Didgeridoo? Didgeri-don't!
The choir we saw last night (in the concert hall pictured below) was quite good. It's impressive, really, what can be done with twenty-five human voices. (I think my dad would've liked the whistly birdcalls.) But there's something that should never be done with a human voice. You know what it is, don't you?
I figured I'd be safe from the dreaded didge last night, as the concert was, after all, part of a choral festival. Indeed, no supplementary instruments were used. But some of the male singers had a diabolical ability to make sounds exactly like a bloody didgeridoo! Not just a little bit, but enough to make people in the audience look around and start whispering what was no doubt "What the hell is that noise?" in Chinese. (I've just looked on the choir's FAQ page. If it truly represented the Questions that are Asked most Frequently, I'm pretty sure that "What the hell was that noise?" would be at the top of the list.)
Well, what a conundrum! I didn't know what to think! Is it the sound of the didge that is unacceptable, whencesoever it comes? Or is it the ridiculous tube itself that I find objectionable? In short, did this count as "the first sign of a didgeridoo" (which, you'll recall, was the point at which I vowed to be "out of there")? I was totally perplexed.
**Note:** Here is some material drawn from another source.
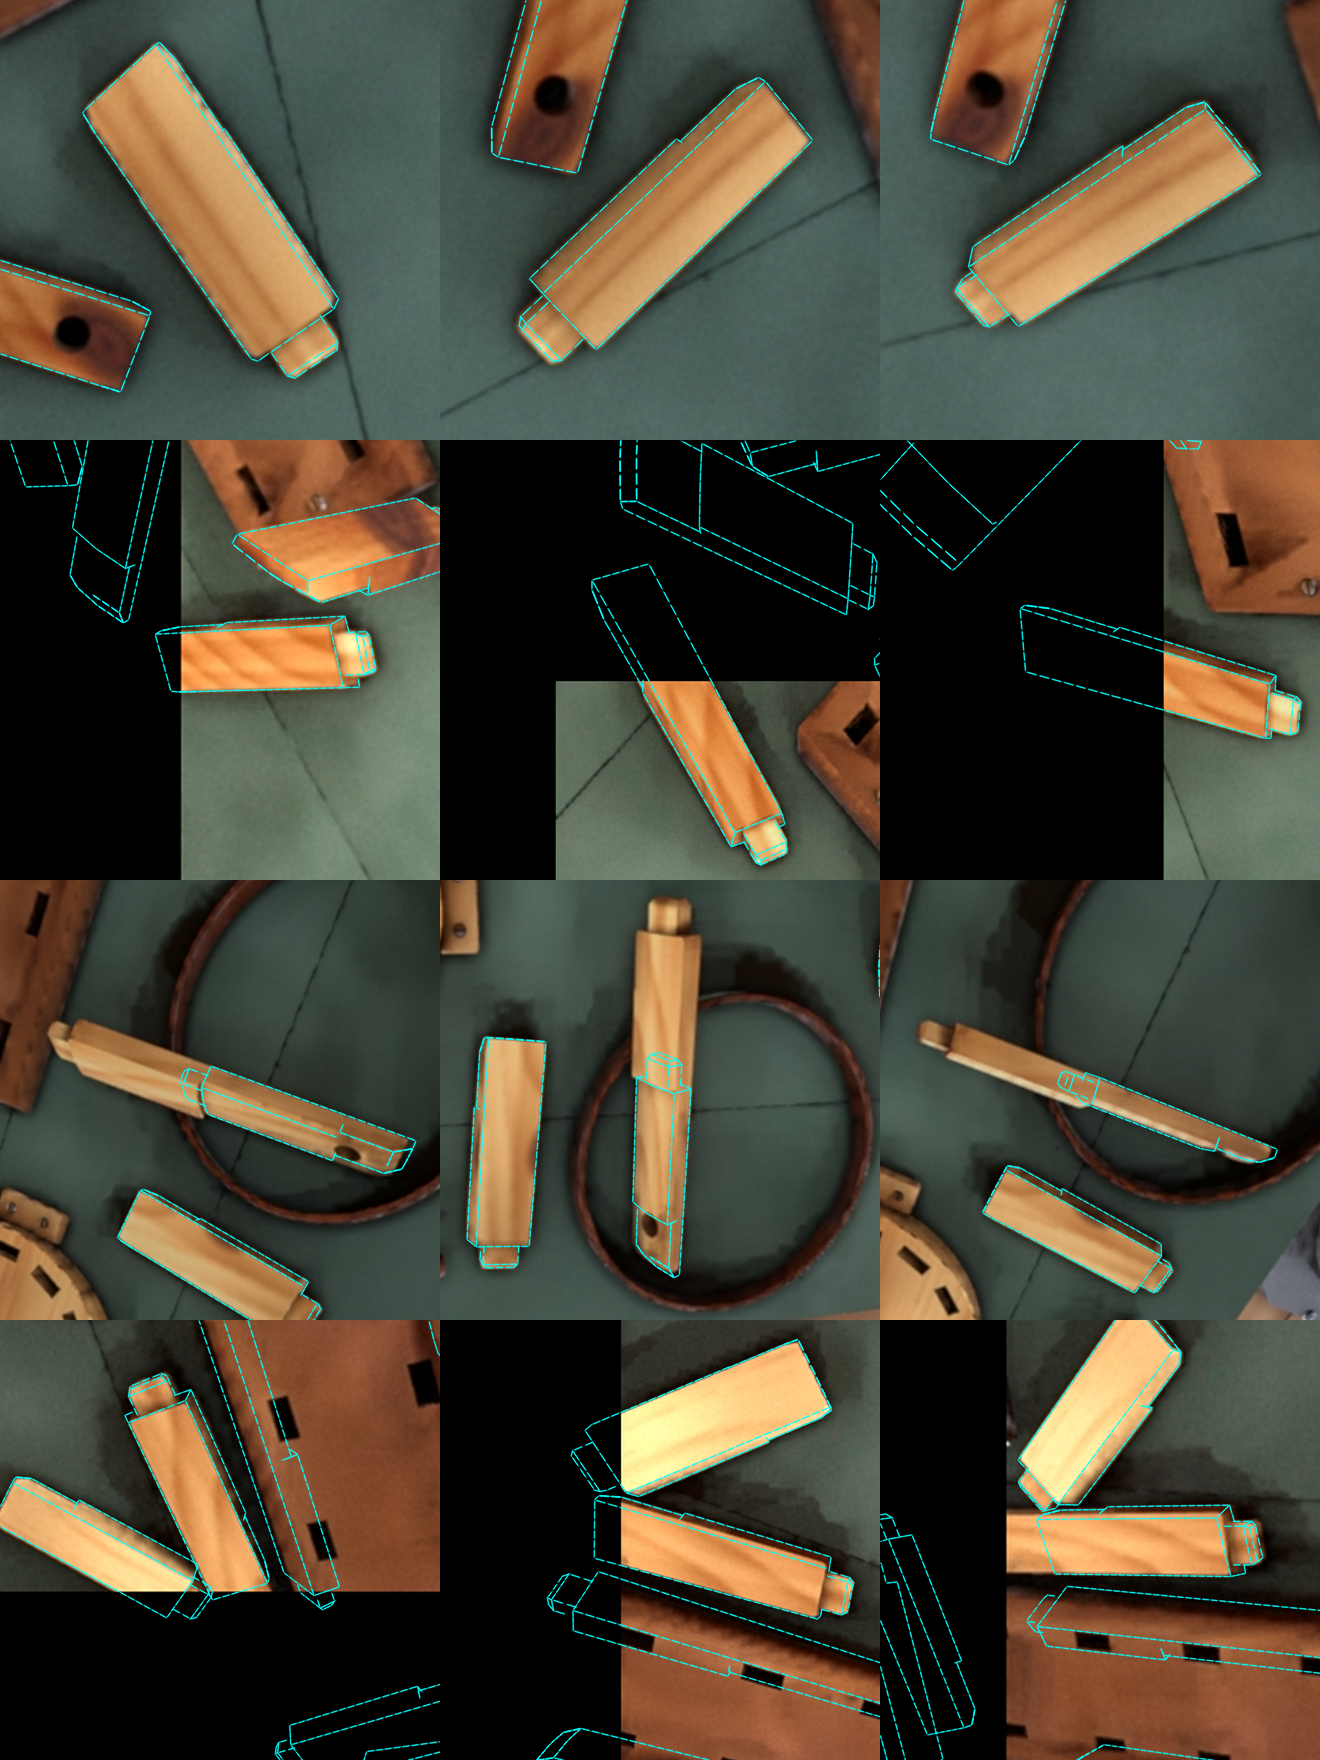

And then I realized that I'd had a similar feeling before. At a restaurant a couple of months ago, someone was ordering frogs, and do I eat frogs? As a vegetarian who eats fish and seafood but no other kinds of meat, I honestly didn't know the answer. I'd never had them before. Do I eat frogs? I had no idea what to think about eating frogs.
Can you see the connection? Can you? It was crystal clear to me after I'd had a beer when I got home, let me tell you. But I promise you this: you can try to drown the drone of the didge in booze, my friend, but it won't work. Well, it might work eventually, but I only had one can of Kirin in my fridge.
Yes, it's my third-last day at work, and I seem to be leaning toward both delirium and hyperbole. Somebody save me from myself!